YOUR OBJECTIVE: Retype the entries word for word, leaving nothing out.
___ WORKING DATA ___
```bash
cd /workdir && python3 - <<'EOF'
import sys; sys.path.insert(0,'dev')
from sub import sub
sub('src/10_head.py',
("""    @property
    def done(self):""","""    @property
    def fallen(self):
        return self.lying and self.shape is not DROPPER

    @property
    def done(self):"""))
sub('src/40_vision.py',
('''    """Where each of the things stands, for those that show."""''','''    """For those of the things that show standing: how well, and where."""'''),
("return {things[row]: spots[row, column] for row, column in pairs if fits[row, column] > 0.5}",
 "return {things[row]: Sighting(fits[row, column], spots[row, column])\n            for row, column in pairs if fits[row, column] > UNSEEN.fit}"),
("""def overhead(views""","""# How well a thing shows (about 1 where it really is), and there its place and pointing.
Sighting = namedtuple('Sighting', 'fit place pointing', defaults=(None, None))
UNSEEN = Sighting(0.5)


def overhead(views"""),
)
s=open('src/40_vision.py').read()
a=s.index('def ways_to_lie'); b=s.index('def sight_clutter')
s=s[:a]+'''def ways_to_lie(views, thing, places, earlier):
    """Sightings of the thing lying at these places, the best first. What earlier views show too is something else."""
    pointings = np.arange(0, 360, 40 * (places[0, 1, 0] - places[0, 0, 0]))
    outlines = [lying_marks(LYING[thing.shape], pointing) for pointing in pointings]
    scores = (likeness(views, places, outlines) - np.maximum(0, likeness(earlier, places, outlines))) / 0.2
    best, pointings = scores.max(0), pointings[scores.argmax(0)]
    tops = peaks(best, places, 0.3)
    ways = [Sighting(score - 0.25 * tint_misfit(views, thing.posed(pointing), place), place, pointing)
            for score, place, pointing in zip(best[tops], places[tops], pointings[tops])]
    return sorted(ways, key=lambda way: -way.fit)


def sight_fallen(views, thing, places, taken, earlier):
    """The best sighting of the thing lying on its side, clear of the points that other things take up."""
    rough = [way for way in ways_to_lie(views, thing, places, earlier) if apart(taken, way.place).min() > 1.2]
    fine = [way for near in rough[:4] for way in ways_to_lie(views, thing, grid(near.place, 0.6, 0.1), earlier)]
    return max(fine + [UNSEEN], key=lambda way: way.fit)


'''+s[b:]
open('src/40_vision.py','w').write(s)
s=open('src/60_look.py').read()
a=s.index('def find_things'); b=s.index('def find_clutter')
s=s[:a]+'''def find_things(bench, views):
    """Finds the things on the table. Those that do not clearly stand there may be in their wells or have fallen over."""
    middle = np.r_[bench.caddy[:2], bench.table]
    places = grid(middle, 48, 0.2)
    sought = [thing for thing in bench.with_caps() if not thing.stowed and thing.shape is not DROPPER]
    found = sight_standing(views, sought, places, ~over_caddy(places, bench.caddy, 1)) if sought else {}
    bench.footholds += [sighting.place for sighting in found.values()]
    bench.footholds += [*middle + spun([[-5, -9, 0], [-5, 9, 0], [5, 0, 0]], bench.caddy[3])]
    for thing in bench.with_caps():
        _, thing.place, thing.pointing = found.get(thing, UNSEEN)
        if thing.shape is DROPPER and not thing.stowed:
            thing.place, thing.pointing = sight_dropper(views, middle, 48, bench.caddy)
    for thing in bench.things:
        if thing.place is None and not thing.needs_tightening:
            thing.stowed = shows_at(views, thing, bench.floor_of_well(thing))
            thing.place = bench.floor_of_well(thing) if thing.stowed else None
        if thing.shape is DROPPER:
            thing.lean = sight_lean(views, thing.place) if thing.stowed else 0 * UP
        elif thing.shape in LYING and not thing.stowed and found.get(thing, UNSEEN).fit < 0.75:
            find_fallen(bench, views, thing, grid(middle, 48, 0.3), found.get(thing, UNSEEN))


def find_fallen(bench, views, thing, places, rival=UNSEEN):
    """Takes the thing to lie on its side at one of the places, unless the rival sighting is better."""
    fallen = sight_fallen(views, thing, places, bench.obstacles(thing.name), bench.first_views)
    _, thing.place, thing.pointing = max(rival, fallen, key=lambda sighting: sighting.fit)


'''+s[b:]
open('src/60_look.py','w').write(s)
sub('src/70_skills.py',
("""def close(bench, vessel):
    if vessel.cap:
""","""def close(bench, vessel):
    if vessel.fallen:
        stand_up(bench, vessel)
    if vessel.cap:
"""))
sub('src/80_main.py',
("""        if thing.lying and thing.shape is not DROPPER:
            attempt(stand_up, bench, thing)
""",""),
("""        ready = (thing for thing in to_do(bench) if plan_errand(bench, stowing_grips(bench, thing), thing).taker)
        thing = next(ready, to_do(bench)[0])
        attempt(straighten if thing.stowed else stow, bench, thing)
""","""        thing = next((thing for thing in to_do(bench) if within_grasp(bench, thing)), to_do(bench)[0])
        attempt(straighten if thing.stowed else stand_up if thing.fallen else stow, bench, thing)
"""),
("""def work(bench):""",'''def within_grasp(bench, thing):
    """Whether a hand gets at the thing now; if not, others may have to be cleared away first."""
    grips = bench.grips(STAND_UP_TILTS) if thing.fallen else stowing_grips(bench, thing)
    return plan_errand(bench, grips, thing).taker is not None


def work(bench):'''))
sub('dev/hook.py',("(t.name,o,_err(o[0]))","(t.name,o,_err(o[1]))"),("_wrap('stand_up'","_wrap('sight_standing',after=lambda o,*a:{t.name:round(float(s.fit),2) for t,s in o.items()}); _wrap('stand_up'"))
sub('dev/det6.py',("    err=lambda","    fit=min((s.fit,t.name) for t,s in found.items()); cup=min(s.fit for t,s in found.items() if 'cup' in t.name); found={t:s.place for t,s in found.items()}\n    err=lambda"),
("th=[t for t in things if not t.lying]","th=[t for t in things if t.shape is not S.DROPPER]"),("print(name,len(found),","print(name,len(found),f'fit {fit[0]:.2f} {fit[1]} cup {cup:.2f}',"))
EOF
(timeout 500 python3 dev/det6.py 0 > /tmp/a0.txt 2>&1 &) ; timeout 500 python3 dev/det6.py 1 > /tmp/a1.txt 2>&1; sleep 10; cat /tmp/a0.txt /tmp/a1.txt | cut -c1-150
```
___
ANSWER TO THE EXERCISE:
```bash
cd /workdir && python3 - <<'EOF'
import sys; sys.path.insert(0,'dev')
from sub import sub
sub('src/10_head.py',
("""    @property
    def done(self):""","""    @property
    def fallen(self):
        return self.lying and self.shape is not DROPPER

    @property
    def done(self):"""))
sub('src/40_vision.py',
('''    """Where each of the things stands, for those that show."""''','''    """For those of the things that show standing: how well, and where."""'''),
("return {things[row]: spots[row, column] for row, column in pairs if fits[row, column] > 0.5}",
 "return {things[row]: Sighting(fits[row, column], spots[row, column])\n            for row, column in pairs if fits[row, column] > UNSEEN.fit}"),
("""def overhead(views""","""# How well a thing shows (about 1 where it really is), and there its place and pointing.
Sighting = namedtuple('Sighting', 'fit place pointing', defaults=(None, None))
UNSEEN = Sighting(0.5)


def overhead(views"""),
)
s=open('src/40_vision.py').read()
a=s.index('def ways_to_lie'); b=s.index('def sight_clutter')
s=s[:a]+'''def ways_to_lie(views, thing, places, earlier):
    """Sightings of the thing lying at these places, the best first. What earlier views show too is something else."""
    pointings = np.arange(0, 360, 40 * (places[0, 1, 0] - places[0, 0, 0]))
    outlines = [lying_marks(LYING[thing.shape], pointing) for pointing in pointings]
    scores = (likeness(views, places, outlines) - np.maximum(0, likeness(earlier, places, outlines))) / 0.2
    best, pointings = scores.max(0), pointings[scores.argmax(0)]
    tops = peaks(best, places, 0.3)
    ways = [Sighting(score - 0.25 * tint_misfit(views, thing.posed(pointing), place), place, pointing)
            for score, place, pointing in zip(best[tops], places[tops], pointings[tops])]
    return sorted(ways, key=lambda way: -way.fit)


def sight_fallen(views, thing, places, taken, earlier):
    """The best sighting of the thing lying on its side, clear of the points that other things take up."""
    rough = [way for way in ways_to_lie(views, thing, places, earlier) if apart(taken, way.place).min() > 1.2]
    fine = [way for near in rough[:4] for way in ways_to_lie(views, thing, grid(near.place, 0.6, 0.1), earlier)]
    return max(fine + [UNSEEN], key=lambda way: way.fit)


'''+s[b:]
open('src/40_vision.py','w').write(s)
s=open('src/60_look.py').read()
a=s.index('def find_things'); b=s.index('def find_clutter')
s=s[:a]+'''def find_things(bench, views):
    """Finds the things on the table. Those that do not clearly stand there may be in their wells or have fallen over."""
    middle = np.r_[bench.caddy[:2], bench.table]
    places = grid(middle, 48, 0.2)
    sought = [thing for thing in bench.with_caps() if not thing.stowed and thing.shape is not DROPPER]
    found = sight_standing(views, sought, places, ~over_caddy(places, bench.caddy, 1)) if sought else {}
    bench.footholds += [sighting.place for sighting in found.values()]
    bench.footholds += [*middle + spun([[-5, -9, 0], [-5, 9, 0], [5, 0, 0]], bench.caddy[3])]
    for thing in bench.with_caps():
        _, thing.place, thing.pointing = found.get(thing, UNSEEN)
        if thing.shape is DROPPER and not thing.stowed:
            thing.place, thing.pointing = sight_dropper(views, middle, 48, bench.caddy)
    for thing in bench.things:
        if thing.place is None and not thing.needs_tightening:
            thing.stowed = shows_at(views, thing, bench.floor_of_well(thing))
            thing.place = bench.floor_of_well(thing) if thing.stowed else None
        if thing.shape is DROPPER:
            thing.lean = sight_lean(views, thing.place) if thing.stowed else 0 * UP
        elif thing.shape in LYING and not thing.stowed and found.get(thing, UNSEEN).fit < 0.75:
            find_fallen(bench, views, thing, grid(middle, 48, 0.3), found.get(thing, UNSEEN))


def find_fallen(bench, views, thing, places, rival=UNSEEN):
    """Takes the thing to lie on its side at one of the places, unless the rival sighting is better."""
    fallen = sight_fallen(views, thing, places, bench.obstacles(thing.name), bench.first_views)
    _, thing.place, thing.pointing = max(rival, fallen, key=lambda sighting: sighting.fit)


'''+s[b:]
open('src/60_look.py','w').write(s)
sub('src/70_skills.py',
("""def close(bench, vessel):
    if vessel.cap:
""","""def close(bench, vessel):
    if vessel.fallen:
        stand_up(bench, vessel)
    if vessel.cap:
"""))
sub('src/80_main.py',
("""        if thing.lying and thing.shape is not DROPPER:
            attempt(stand_up, bench, thing)
""",""),
("""        ready = (thing for thing in to_do(bench) if plan_errand(bench, stowing_grips(bench, thing), thing).taker)
        thing = next(ready, to_do(bench)[0])
        attempt(straighten if thing.stowed else stow, bench, thing)
""","""        thing = next((thing for thing in to_do(bench) if within_grasp(bench, thing)), to_do(bench)[0])
        attempt(straighten if thing.stowed else stand_up if thing.fallen else stow, bench, thing)
"""),
("""def work(bench):""",'''def within_grasp(bench, thing):
    """Whether a hand gets at the thing now; if not, others may have to be cleared away first."""
    grips = bench.grips(STAND_UP_TILTS) if thing.fallen else stowing_grips(bench, thing)
    return plan_errand(bench, grips, thing).taker is not None


def work(bench):'''))
sub('dev/hook.py',("(t.name,o,_err(o[0]))","(t.name,o,_err(o[1]))"),("_wrap('stand_up'","_wrap('sight_standing',after=lambda o,*a:{t.name:round(float(s.fit),2) for t,s in o.items()}); _wrap('stand_up'"))
sub('dev/det6.py',("    err=lambda","    fit=min((s.fit,t.name) for t,s in found.items()); cup=min(s.fit for t,s in found.items() if 'cup' in t.name); found={t:s.place for t,s in found.items()}\n    err=lambda"),
("th=[t for t in things if not t.lying]","th=[t for t in things if t.shape is not S.DROPPER]"),("print(name,len(found),","print(name,len(found),f'fit {fit[0]:.2f} {fit[1]} cup {cup:.2f}',"))
EOF
(timeout 500 python3 dev/det6.py 0 > /tmp/a0.txt 2>&1 &) ; timeout 500 python3 dev/det6.py 1 > /tmp/a1.txt 2>&1; sleep 10; cat /tmp/a0.txt /tmp/a1.txt | cut -c1-150
```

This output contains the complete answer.